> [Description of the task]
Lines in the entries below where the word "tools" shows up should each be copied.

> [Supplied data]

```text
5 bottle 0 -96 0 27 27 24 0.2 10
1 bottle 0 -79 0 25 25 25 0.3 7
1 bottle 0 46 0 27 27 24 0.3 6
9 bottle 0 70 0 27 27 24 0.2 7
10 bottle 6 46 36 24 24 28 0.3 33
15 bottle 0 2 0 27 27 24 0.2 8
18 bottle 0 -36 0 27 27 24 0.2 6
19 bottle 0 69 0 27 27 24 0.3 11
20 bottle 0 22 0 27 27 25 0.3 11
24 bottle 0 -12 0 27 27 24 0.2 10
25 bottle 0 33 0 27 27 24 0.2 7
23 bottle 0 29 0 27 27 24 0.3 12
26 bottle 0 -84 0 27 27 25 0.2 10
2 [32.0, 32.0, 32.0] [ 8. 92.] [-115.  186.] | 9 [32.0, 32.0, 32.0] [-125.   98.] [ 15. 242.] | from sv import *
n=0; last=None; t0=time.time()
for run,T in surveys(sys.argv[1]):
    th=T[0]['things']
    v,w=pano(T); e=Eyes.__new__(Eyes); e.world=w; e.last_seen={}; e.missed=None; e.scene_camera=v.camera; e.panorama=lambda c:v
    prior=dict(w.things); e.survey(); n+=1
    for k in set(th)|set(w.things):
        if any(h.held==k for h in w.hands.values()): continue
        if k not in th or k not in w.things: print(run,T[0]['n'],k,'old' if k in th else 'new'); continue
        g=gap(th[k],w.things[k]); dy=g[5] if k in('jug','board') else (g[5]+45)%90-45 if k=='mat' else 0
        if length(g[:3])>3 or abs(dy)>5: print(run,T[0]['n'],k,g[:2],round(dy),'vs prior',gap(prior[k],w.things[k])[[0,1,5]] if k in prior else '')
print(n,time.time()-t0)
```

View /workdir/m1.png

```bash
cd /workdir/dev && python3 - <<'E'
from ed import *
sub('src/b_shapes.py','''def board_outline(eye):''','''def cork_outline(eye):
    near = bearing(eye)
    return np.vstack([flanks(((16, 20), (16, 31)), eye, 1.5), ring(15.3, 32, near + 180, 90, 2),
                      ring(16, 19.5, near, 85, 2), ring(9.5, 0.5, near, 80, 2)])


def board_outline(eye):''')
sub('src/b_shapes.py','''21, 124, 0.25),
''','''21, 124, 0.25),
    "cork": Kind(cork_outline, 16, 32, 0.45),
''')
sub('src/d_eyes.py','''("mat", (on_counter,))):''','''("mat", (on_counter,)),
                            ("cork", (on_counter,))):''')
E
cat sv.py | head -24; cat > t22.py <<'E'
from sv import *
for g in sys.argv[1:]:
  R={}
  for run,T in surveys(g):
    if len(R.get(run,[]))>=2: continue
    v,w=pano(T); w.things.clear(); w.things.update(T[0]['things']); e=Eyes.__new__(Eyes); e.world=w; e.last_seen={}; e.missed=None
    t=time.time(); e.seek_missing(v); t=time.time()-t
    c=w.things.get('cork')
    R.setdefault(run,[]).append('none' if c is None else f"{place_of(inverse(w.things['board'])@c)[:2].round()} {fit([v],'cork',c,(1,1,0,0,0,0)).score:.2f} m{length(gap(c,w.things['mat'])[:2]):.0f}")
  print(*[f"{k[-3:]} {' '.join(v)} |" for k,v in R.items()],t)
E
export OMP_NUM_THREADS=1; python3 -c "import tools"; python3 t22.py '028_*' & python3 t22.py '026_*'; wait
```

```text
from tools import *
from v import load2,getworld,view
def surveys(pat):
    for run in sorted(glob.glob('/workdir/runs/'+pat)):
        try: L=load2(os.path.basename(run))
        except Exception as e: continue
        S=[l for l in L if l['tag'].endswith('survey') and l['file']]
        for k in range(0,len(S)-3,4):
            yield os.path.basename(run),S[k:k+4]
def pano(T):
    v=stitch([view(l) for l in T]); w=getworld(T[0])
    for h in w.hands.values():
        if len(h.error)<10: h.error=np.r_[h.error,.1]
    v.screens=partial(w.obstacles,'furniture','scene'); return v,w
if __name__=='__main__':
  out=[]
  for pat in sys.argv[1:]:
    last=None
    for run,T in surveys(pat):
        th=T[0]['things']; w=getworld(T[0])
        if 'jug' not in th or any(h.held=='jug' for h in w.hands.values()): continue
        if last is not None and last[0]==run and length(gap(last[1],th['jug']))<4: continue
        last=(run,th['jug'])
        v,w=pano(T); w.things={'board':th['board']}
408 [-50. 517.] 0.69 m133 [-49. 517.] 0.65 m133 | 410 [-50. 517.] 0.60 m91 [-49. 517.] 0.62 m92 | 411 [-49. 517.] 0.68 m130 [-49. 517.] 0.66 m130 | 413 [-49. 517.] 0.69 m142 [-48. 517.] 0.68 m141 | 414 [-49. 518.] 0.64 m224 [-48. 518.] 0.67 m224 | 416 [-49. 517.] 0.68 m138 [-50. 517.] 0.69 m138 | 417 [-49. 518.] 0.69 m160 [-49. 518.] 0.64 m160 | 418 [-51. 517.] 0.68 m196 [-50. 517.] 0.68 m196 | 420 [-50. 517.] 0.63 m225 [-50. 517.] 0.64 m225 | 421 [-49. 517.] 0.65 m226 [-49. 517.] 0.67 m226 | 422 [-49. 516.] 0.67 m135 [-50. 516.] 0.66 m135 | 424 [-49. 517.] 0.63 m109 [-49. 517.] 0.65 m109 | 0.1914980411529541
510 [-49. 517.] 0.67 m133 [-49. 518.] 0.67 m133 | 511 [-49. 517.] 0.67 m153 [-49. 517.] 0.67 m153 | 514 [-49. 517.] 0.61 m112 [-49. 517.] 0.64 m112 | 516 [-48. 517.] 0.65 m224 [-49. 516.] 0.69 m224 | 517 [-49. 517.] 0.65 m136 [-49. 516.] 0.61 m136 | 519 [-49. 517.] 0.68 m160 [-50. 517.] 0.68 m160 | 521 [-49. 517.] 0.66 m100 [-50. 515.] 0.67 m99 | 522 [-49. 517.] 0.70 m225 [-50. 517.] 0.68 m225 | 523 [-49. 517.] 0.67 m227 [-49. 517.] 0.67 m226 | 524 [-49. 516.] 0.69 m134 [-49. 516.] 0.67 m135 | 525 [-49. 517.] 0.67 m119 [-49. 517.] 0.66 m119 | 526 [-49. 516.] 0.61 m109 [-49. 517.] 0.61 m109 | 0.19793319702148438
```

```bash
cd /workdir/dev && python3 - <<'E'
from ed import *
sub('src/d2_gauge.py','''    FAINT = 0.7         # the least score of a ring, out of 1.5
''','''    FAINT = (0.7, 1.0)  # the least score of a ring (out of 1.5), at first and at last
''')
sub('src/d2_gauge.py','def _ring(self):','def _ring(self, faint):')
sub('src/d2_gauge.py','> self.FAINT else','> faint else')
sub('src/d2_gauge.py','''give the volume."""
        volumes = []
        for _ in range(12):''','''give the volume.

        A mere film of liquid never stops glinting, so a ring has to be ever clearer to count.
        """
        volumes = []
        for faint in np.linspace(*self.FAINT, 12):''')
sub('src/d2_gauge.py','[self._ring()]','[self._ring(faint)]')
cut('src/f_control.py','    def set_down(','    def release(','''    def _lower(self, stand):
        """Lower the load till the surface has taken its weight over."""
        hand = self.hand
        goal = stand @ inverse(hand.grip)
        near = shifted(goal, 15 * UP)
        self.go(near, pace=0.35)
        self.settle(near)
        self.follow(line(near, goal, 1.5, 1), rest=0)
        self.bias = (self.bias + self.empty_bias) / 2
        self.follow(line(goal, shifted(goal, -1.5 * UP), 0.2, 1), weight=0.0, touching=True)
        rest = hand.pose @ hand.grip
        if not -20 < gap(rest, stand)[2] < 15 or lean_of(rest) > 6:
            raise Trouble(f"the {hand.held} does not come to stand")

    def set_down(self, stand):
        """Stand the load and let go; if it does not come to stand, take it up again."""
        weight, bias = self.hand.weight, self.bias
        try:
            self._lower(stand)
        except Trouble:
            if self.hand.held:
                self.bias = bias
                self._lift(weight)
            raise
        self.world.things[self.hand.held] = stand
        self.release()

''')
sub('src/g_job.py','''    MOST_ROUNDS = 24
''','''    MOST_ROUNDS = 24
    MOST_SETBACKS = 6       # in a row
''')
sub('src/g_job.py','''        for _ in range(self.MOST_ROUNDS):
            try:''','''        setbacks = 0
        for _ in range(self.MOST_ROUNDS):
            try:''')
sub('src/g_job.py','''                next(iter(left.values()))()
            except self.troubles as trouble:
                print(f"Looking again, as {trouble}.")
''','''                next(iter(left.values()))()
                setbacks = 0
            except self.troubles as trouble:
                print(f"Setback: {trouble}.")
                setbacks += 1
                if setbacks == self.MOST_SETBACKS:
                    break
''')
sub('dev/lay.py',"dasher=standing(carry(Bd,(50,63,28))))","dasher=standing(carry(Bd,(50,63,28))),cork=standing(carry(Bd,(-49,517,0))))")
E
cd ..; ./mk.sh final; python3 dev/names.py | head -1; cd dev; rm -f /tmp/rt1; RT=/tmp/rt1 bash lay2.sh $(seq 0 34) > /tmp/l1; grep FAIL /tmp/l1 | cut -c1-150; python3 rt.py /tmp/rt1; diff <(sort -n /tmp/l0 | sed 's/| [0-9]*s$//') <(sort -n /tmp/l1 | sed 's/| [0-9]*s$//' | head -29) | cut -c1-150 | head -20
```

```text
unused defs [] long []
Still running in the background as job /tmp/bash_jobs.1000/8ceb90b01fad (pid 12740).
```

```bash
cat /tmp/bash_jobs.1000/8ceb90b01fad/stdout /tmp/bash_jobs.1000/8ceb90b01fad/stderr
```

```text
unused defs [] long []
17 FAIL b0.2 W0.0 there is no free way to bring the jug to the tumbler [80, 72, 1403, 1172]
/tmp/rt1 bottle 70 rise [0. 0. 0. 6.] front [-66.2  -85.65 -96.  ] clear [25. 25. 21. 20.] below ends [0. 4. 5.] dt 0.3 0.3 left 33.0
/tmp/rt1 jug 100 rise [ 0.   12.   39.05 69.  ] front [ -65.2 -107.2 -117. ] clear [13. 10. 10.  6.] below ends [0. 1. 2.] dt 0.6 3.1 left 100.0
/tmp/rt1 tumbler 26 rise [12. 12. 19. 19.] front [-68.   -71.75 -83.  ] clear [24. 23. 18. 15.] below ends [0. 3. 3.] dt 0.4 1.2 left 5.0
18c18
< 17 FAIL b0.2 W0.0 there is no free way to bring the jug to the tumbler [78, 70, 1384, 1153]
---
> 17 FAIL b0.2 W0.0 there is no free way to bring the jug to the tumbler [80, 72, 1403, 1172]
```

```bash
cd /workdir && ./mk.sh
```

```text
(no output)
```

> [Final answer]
export OMP_NUM_THREADS=1; python3 -c "import tools"; python3 t22.py '028_*' & python3 t22.py '026_*'; wait
from tools import *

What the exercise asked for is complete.